Now let us expand and transform the expression A + B as the Julia compiler might for a 2-tensor, assuming partial evaluation of the recursion at compile time:

A + B
 => [ slice(A,2,j) + slice(B,2,j) | j ]
 => [ [ slice(slice(A,2,j),1,i) + slice(slice(B,2,j),1,i) | j ] | i ]
 => [ [ slice(slice(A,2,j),1,i)[] + slice(slice(B,2,j),1,i)[] | j ] | i ]
 => [ [ A[i,j] + B[i,j] | j ] | i ]
 => [ A[i,j] + B[i,j] | i,j ]
This could be transformed into a for loop notation as shown above. Thus far, the transformation is implementation independent and could be applied to any Tensor class. For a given implementation of Tensor, such as Array, we can directly operate on the buffer of values, possibly even optimizing the double loop into a single loop. Optimizing that single loop further would likely be left to LLVM.

More complex examples

The above example does not give much sense of the power of this technique because the result is exactly what Matlab would do to compute A + B. Therefore, we'll walk through a few more complex examples here to see the real benefit.

A + B + C
Matlab would compute A + B first, store it in a temporary array, D, and then compute D + C. Let's see what Julia does:
A + B + C
 ... => [ A[i,j] + B[i,j] | i,j ] + C
 ... => [ [ A[i,j] + B[i,j] | i,j ][k,l] + C[k,l] | k,l ]
 ... => [ A[k,l] + B[k,l] + C[k,l] | k,l ]
Where Matlab needs to create a temporary matrix and iterate the summation loop twice, Julia is able to generate code that loops a single time and creates no temporary matrix.

Consider a still more complex expression:

(A + B') * C
Matlab likely has to create a temporary matrix to hold B', then maybe use the same temporary to store A + B' and finally compute (A + B') * C in another pass. In Julia, the above is transformed as follows:
(A + B') * C
 ... => [ A[i,j] + B[j,i] | i,j ] * C
 ... => [ sum([ [ A[i,j] + B[j,i] | i,j ][k,h] * C[h,l] | h ]) | k,l ]
 ... => [ sum([ (A[k,h] + B[h,k]) * C[h,l] | h ]) | k,l ]
Again, no temporaries need be computed, and the operation as a whole requires the same set of loops as just a matrix product.

Parallelization

As long as expressions are free of side-effects, parallelization is easy. For the multicore shared memory case, parallelization is almost trivial, with different threads doing different parts of the comprehension. One question to think about is where in the compiler passes should the decision for parallelization occur? Should it occur after the comprehensions have been simplified and converted into loops? Should it happen after the comprehension simplification but before the conversion into loops? What kind of a parallel runtime is necessary to implement this quickly with low overhead?

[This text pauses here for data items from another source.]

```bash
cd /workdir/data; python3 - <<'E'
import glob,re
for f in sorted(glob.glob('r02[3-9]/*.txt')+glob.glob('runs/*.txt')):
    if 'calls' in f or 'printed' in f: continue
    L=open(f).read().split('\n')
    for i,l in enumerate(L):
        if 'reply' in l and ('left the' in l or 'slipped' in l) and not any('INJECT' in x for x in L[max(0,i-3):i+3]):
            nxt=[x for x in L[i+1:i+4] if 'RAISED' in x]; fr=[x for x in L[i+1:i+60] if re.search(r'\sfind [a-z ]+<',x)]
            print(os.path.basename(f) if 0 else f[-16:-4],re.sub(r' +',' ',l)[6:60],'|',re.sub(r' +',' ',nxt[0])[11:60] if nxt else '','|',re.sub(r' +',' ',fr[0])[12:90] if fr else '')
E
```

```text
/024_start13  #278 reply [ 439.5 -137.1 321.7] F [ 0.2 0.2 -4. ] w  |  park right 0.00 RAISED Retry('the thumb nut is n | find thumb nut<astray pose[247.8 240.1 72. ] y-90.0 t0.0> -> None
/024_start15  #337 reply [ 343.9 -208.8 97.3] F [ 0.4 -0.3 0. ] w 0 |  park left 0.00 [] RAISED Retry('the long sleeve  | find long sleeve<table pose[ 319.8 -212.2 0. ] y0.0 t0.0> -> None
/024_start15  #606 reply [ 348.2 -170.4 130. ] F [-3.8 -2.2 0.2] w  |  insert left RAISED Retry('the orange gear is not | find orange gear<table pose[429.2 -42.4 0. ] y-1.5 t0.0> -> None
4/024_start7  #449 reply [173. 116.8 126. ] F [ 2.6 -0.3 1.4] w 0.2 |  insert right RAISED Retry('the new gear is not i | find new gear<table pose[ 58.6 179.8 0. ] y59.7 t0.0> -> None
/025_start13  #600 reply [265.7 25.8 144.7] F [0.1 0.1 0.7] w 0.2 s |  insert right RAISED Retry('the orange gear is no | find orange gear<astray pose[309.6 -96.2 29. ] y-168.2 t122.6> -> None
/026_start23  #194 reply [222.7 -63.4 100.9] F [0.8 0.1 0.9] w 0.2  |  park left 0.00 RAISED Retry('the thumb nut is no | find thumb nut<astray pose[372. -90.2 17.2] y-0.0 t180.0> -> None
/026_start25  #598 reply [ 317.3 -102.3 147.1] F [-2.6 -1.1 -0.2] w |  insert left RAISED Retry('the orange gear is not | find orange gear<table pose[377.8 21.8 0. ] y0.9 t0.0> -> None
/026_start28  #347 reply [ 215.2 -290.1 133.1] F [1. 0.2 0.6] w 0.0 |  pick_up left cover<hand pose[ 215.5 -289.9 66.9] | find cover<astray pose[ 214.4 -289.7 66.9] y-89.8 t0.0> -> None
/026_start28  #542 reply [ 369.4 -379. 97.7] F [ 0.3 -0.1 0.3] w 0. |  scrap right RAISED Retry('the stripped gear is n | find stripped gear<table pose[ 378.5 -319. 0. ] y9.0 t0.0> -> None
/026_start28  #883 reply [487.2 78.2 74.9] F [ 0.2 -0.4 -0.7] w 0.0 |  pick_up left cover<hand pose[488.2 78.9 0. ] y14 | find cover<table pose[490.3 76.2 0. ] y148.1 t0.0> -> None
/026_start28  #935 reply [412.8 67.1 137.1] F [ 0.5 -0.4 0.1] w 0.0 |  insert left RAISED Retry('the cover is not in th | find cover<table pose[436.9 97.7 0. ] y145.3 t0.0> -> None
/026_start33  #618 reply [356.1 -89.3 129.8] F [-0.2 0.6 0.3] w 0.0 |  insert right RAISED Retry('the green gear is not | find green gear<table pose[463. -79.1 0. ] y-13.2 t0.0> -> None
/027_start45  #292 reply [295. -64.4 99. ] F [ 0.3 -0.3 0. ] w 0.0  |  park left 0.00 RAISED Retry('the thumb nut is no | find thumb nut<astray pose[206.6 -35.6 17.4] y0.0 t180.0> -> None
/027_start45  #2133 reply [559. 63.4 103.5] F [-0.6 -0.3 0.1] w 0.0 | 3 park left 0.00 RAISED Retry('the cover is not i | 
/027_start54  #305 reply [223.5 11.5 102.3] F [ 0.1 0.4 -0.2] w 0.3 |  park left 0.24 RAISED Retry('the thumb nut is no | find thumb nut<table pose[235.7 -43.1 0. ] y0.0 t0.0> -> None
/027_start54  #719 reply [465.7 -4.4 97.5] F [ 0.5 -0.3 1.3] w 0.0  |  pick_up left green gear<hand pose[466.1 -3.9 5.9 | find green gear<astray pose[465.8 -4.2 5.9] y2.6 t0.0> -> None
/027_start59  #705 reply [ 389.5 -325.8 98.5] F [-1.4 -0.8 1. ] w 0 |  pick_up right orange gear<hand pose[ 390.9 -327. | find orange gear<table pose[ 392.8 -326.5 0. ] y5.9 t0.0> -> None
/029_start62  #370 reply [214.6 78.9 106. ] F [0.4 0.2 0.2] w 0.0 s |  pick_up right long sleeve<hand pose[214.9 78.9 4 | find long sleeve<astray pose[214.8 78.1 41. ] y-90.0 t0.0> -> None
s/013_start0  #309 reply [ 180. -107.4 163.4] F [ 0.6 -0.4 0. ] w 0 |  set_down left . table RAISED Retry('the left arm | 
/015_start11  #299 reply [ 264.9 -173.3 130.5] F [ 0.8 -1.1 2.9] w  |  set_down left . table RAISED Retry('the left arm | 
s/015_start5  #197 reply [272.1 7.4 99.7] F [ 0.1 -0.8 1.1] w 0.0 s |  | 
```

The distributed memory case brings a few more challenges. Consider the simple case of the matrix transpose. In distributed memory, this can entail a lot of communication, and clearly, communicating one scalar at a time, although massively parallel, is also massively slow. For distributed memory, perhaps an additional compiler pass may be necessary to deal with locality and distribution information, to schedule all the communication. In any case, a basic Global Address Space (GAS) with non-blocking send/recv is the minimal infrastructure that is necessary for something like this.